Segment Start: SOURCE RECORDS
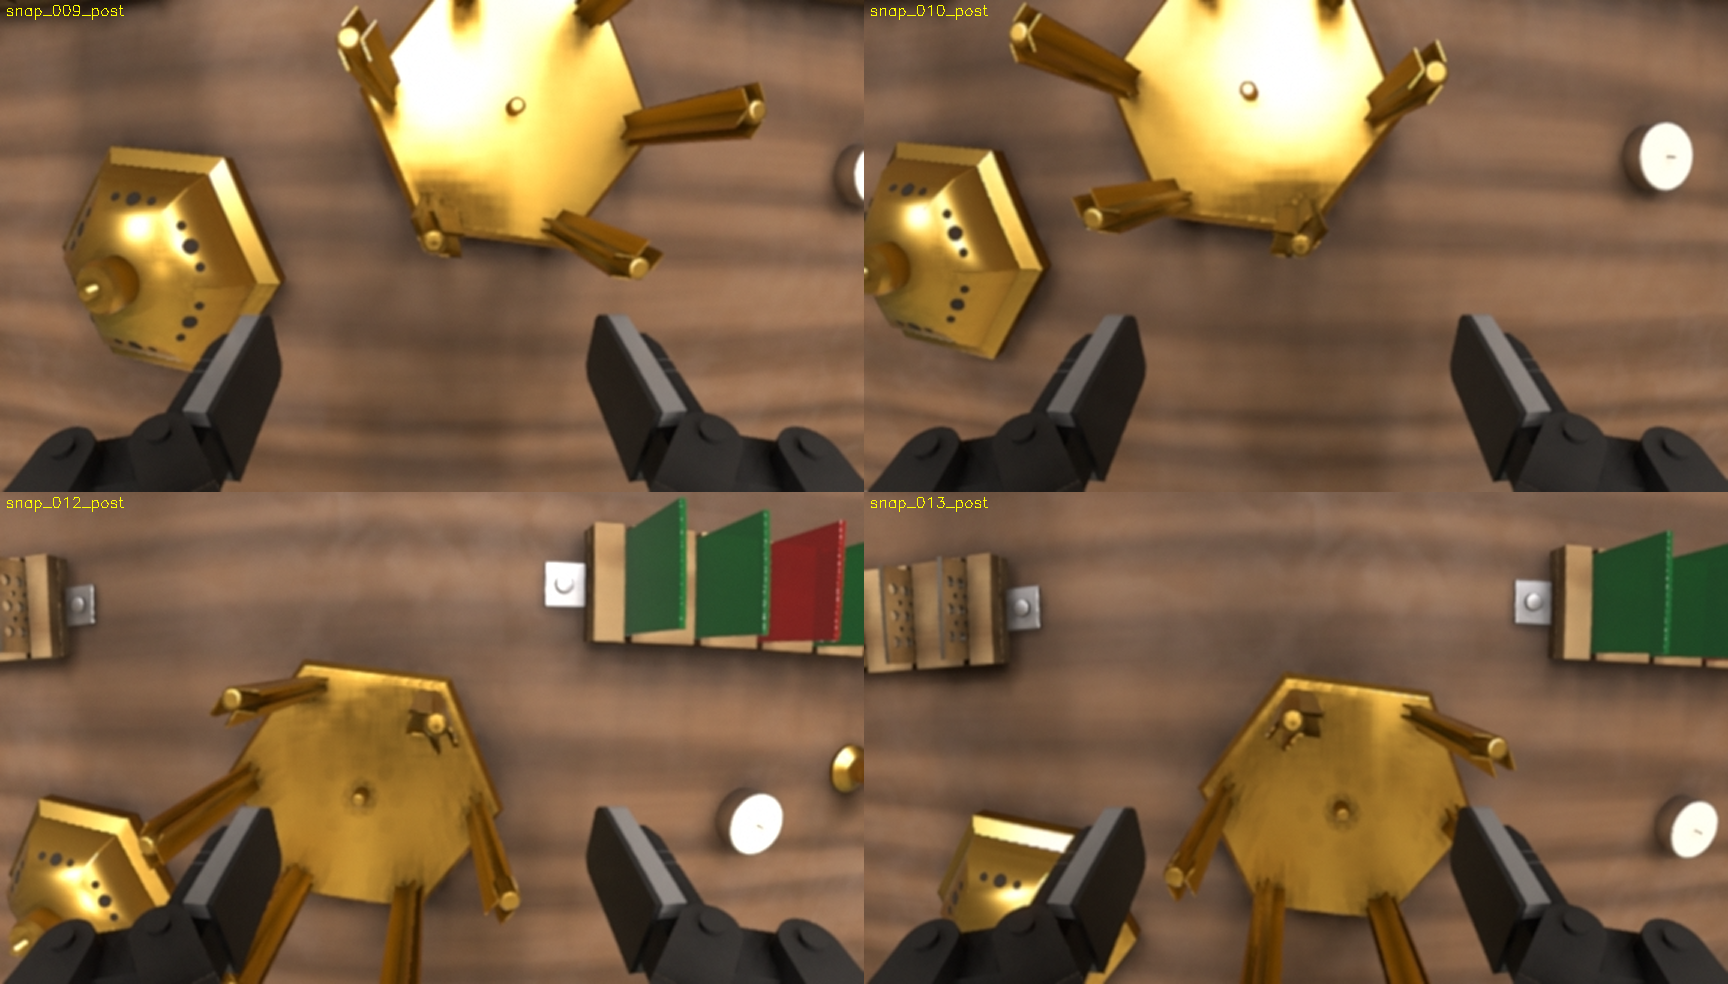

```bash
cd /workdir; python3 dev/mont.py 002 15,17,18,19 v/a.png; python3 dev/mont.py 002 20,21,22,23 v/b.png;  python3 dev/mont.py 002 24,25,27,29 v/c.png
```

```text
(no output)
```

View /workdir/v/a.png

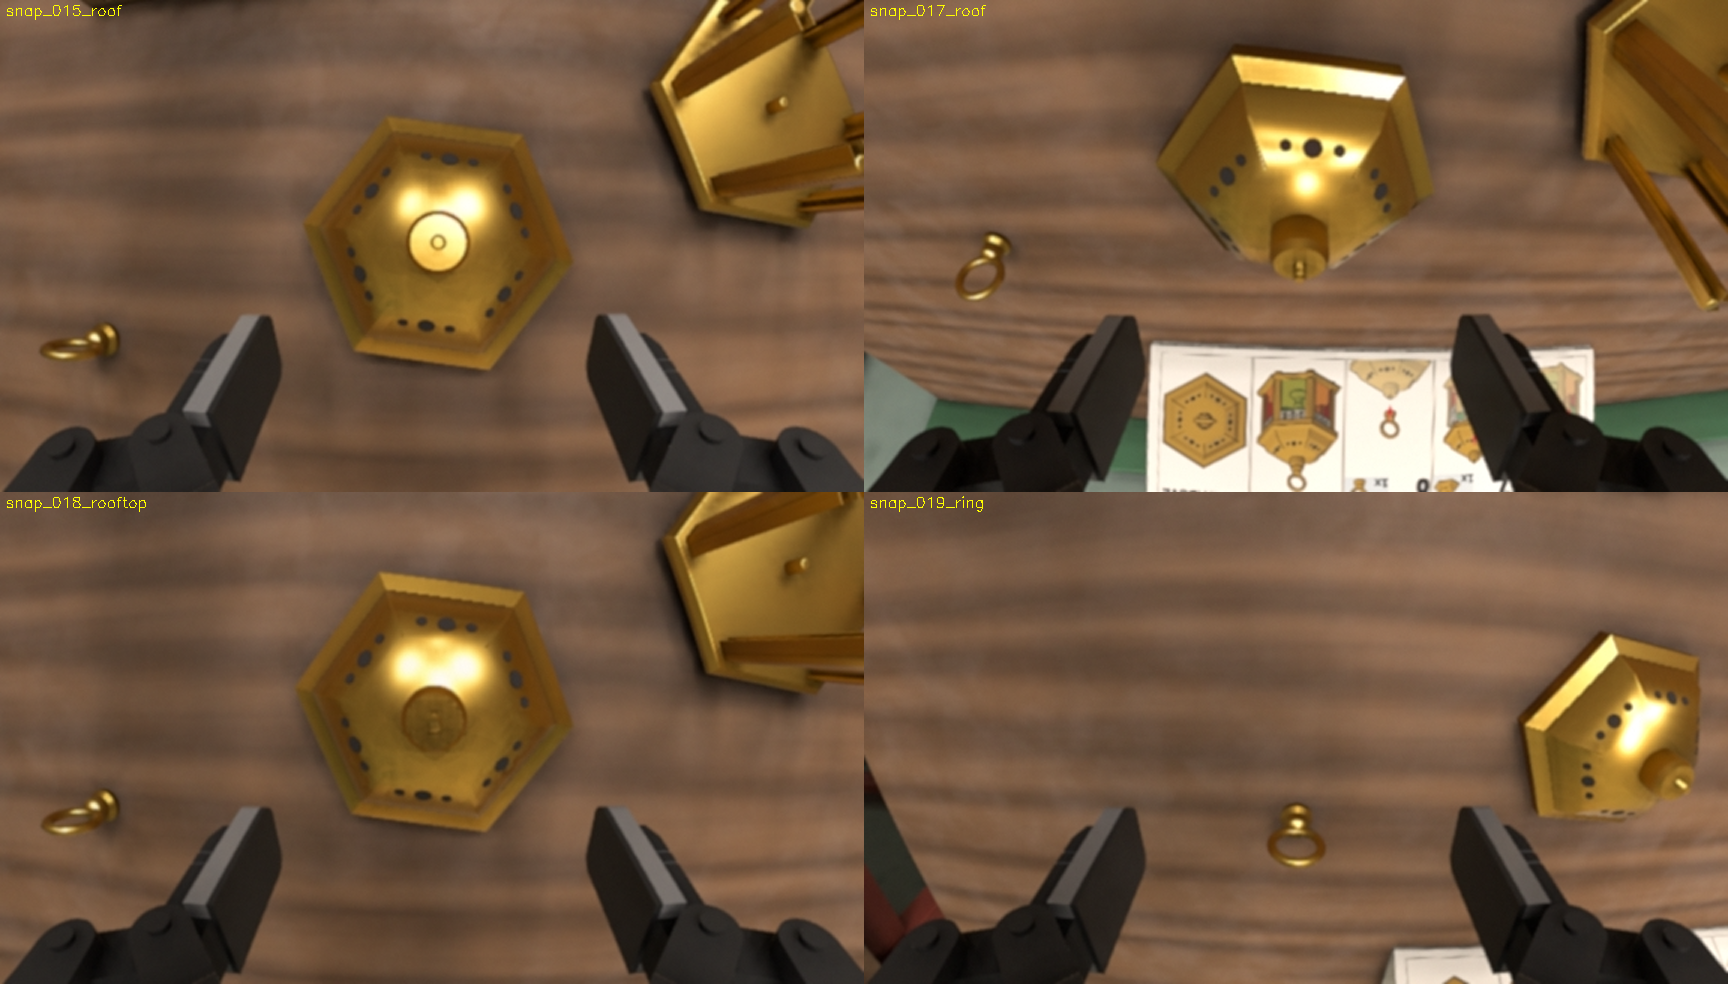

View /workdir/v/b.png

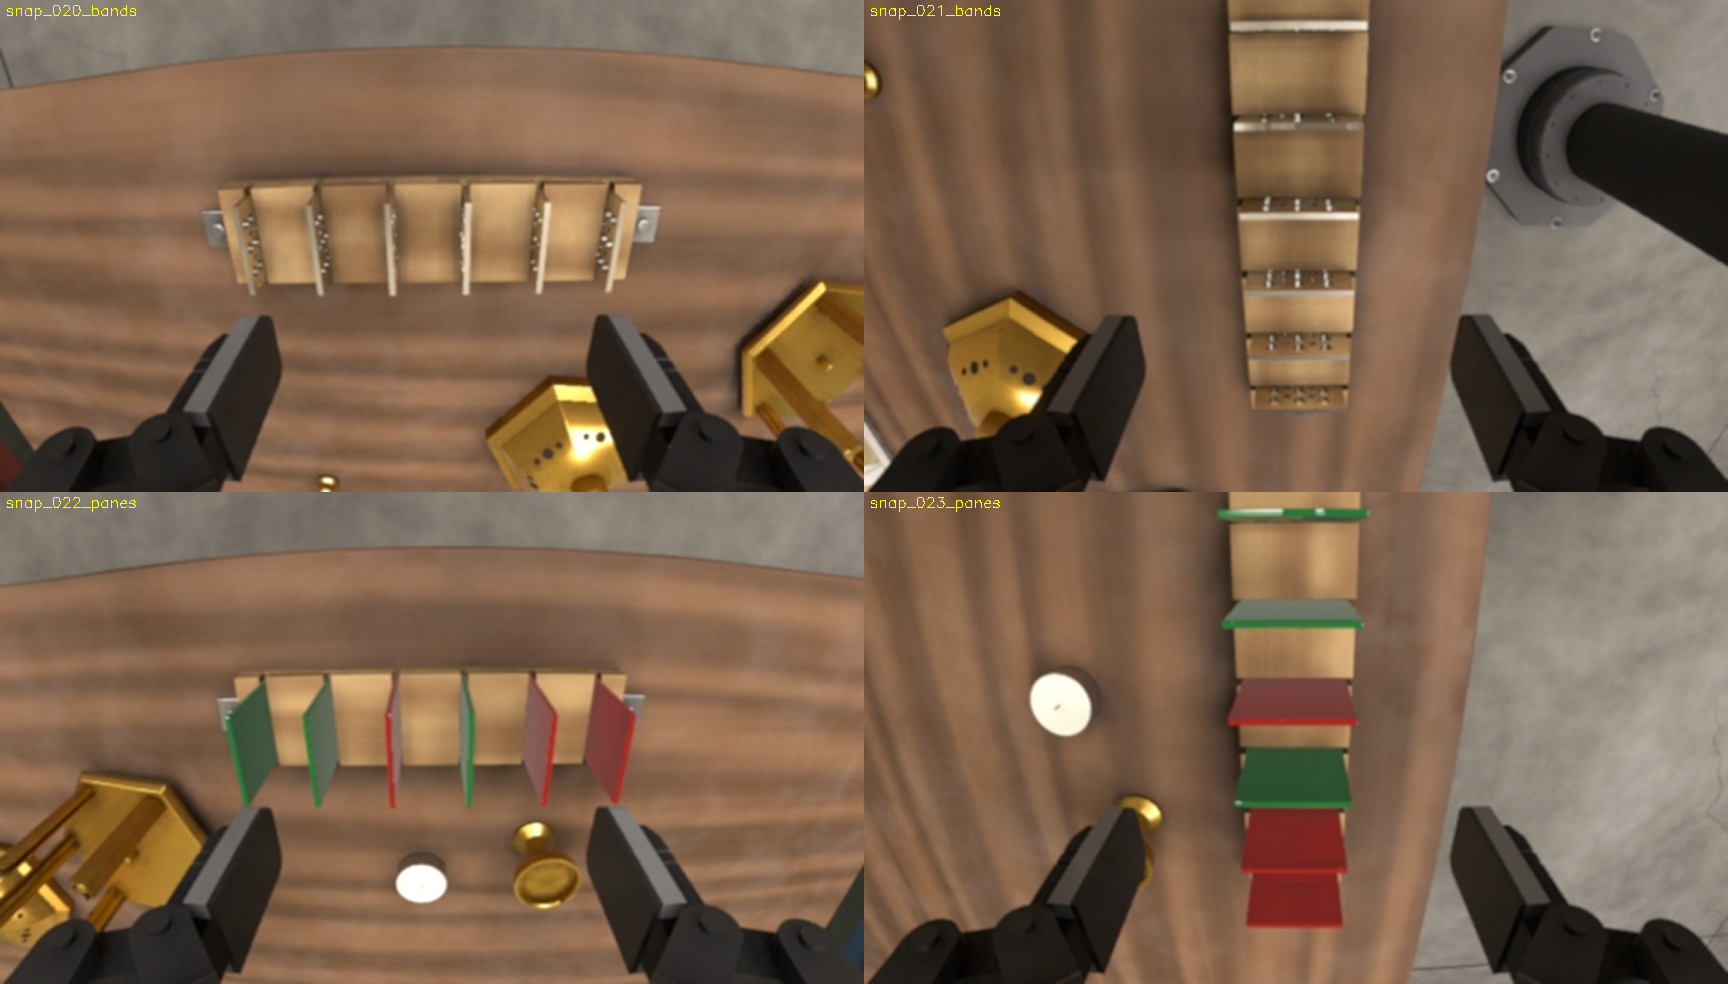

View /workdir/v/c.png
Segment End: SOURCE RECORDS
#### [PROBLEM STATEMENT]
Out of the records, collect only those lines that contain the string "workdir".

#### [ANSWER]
cd /workdir; python3 dev/mont.py 002 15,17,18,19 v/a.png; python3 dev/mont.py 002 20,21,22,23 v/b.png;  python3 dev/mont.py 002 24,25,27,29 v/c.png
View /workdir/v/a.png
View /workdir/v/b.png
View /workdir/v/c.png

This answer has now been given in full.